ESP32: checking if PS4 controller is charging

In this tutorial we will learn how to check if the PS4 controller is charging or not, using the ESP32. We will be using this library and the Arduino core. The tests from this tutorial were done using a DFRobot’s ESP32 module integrated in a ESP32 development board.

Introduction

In this tutorial we will learn how to check if the PS4 controller is charging or not, using the ESP32. We will be using this library and the Arduino core.

The tests from this tutorial were done using a DFRobot’s ESP32 module integrated in a ESP32 development board.

If you prefer a video version of this tutorial, please check my YouTube channel:

The code

As usual, the first thing we do is importing the PS4Controller.h library.

#include <PS4Controller.h>

Moving on to the Arduino setup, we will start by opening a serial connection. Then we will initialize the Bluetooth layer of the ESP32 by calling the begin method on the PS4 extern variable.

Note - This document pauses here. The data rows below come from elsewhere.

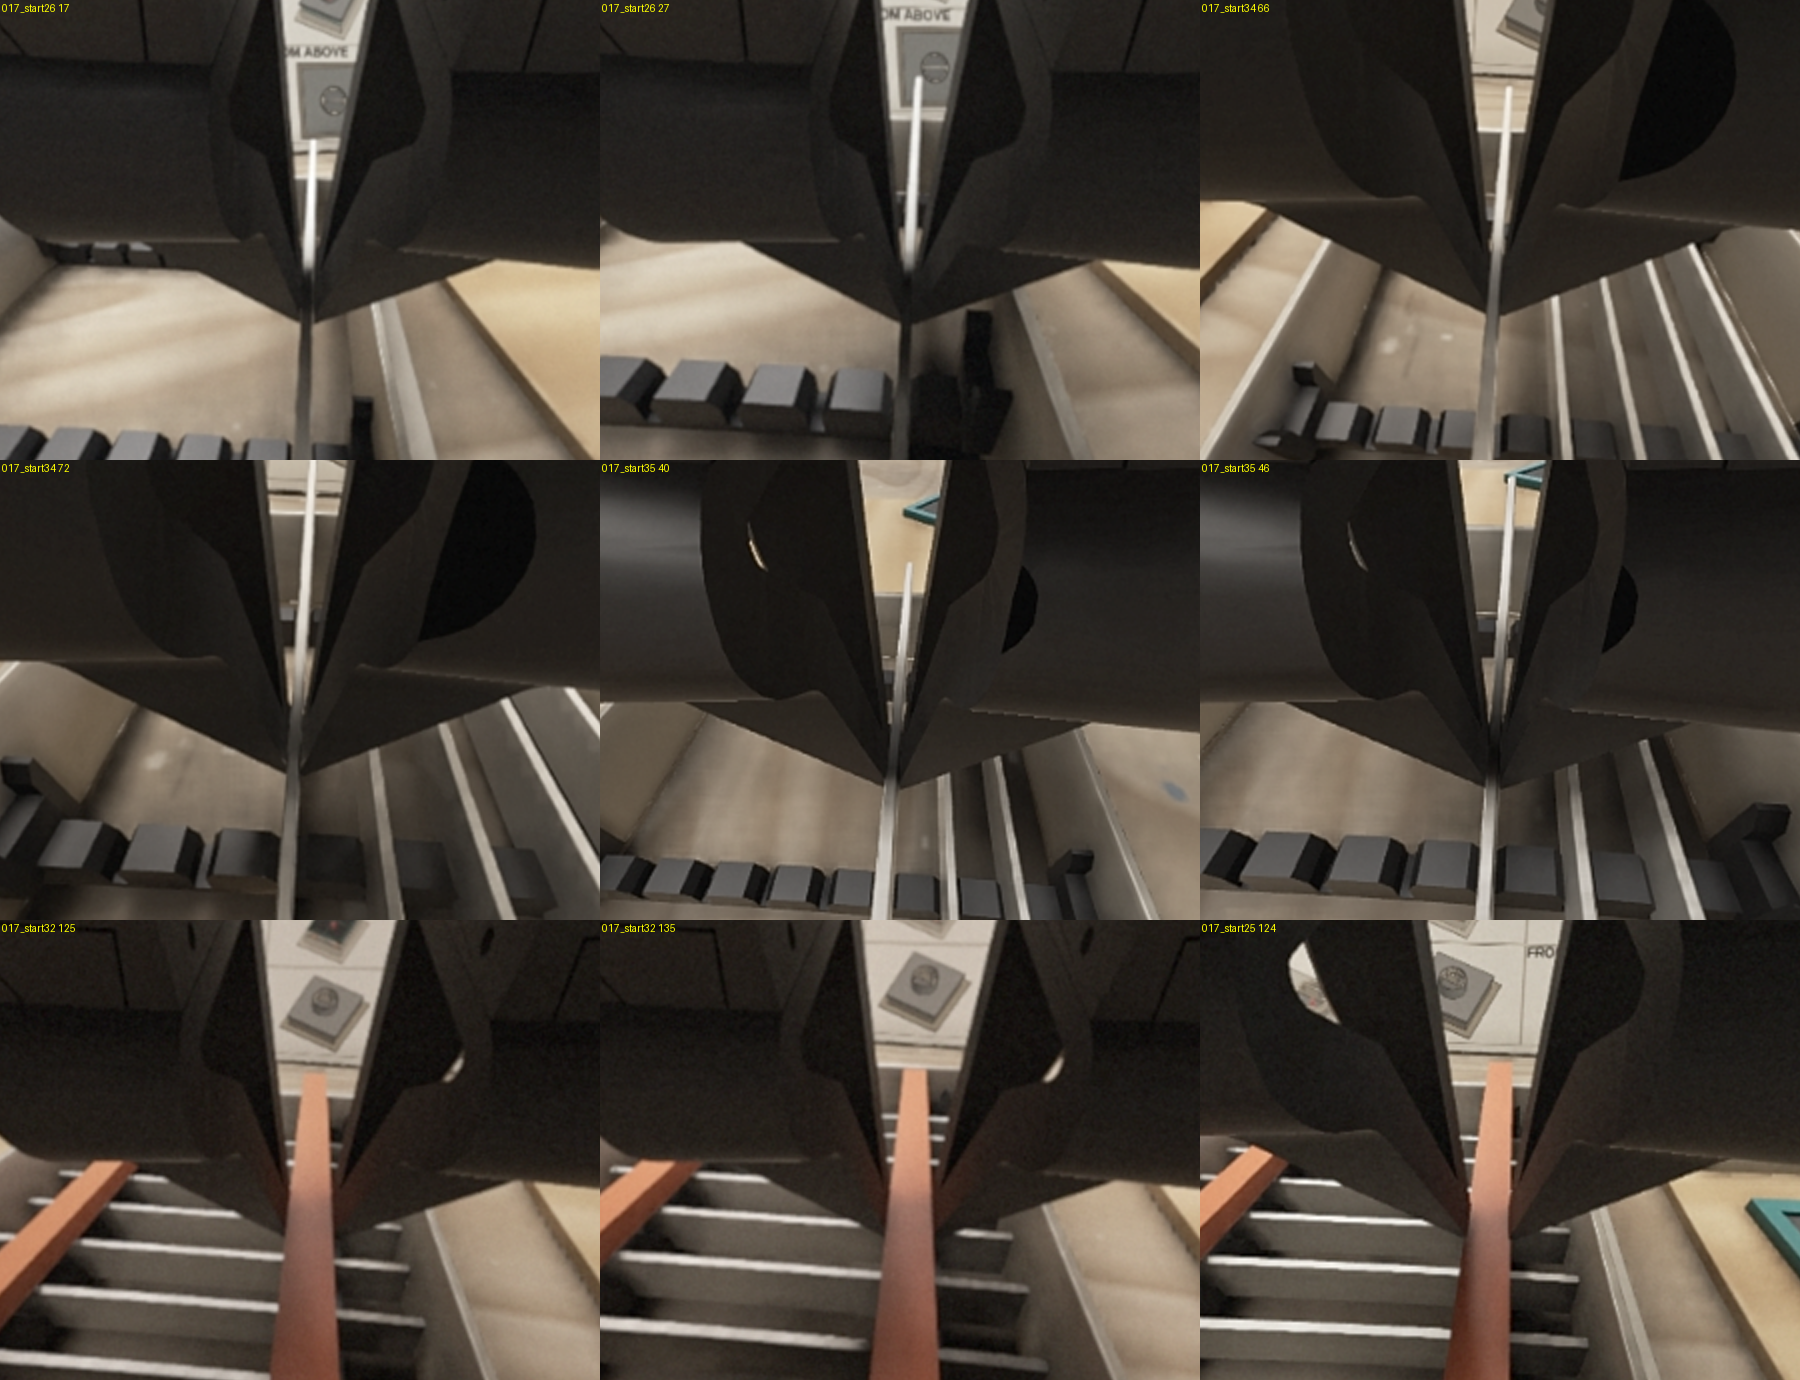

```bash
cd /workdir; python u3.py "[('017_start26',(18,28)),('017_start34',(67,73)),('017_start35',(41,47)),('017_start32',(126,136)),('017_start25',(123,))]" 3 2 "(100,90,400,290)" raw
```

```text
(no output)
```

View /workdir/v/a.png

Recall that we need to pass as input of this method a string with the Bluetooth address stored on the PS4 controller. The procedure to obtain this address was already covered on this introductory tutorial.

The full setup function can be seen below and it already includes an error checking to make sure the previous initialization was performed successfully.

void setup()
{

  Serial.begin(115200);

  if(!PS4.begin("01:01:01:01:01:01")) {
    Serial.println("Initialization failed");
    return;
  }

  Serial.println("Initialization finished.");

}

We will write the rest of our code on the Arduino main loop. Here we will first call the isConnected method on the PS4 extern variable to check if a controller is connected to the ESP32.

Naturally it only makes sense to check if a controller is charging if it is already connected to the ESP32.

if (PS4.isConnected()){
   // check if controller is charging
}

Inside the previous conditional block we will then check if the controller is charging or not. To do it we need to access the data member of our PS4 extern variable. This is a struct of type ps4_t.

On this struct we will access the status element. This is also a struct of type ps4_status_t. Finally, on that struct, we can access the charging element, which indicates if the controller is charging or not.

if (PS4.isConnected()){
    
    if (PS4.data.status.charging) {
      Serial.println("The controller is charging");
    }else{
      Serial.println("The controller is not charging");      
    }
}

The complete Arduino loop can be seen below.

void loop()
{
  if (PS4.isConnected()){
    
    if (PS4.data.status.charging) {
      Serial.println("The controller is charging");
    }else{
      Serial.println("The controller is not charging");      
    }
  }

  delay(3000);
}

The final code can be seen below.

#include <PS4Controller.h>

void setup()
{

  Serial.begin(115200);

  if(!PS4.begin("01:01:01:01:01:01")) {
    Serial.println("Initialization failed");
    return;
  }

  Serial.println("Initialization finished.");

}

void loop()
{
  if (PS4.isConnected()){
    
    if (PS4.data.status.charging) {
      Serial.println("The controller is charging");
    }else{
      Serial.println("The controller is not charging");      
    }
  }

  delay(3000);
}

Testing the code

To test the code, first compile it and upload it to your ESP32 using the Arduino IDE. Once the procedure finishes, open the Serial Monitor.

After that, turn on your PS4 controller without having it charging. You should see the message indicating that it is not charging. Then plug it to charge. You should now see a different message indicating it is charging. Figure 1 illustrates the expected result.

Output of the program on the Arduino IDE Serial Monitor.
Figure 1 – Output of the program on the Arduino IDE Serial Monitor.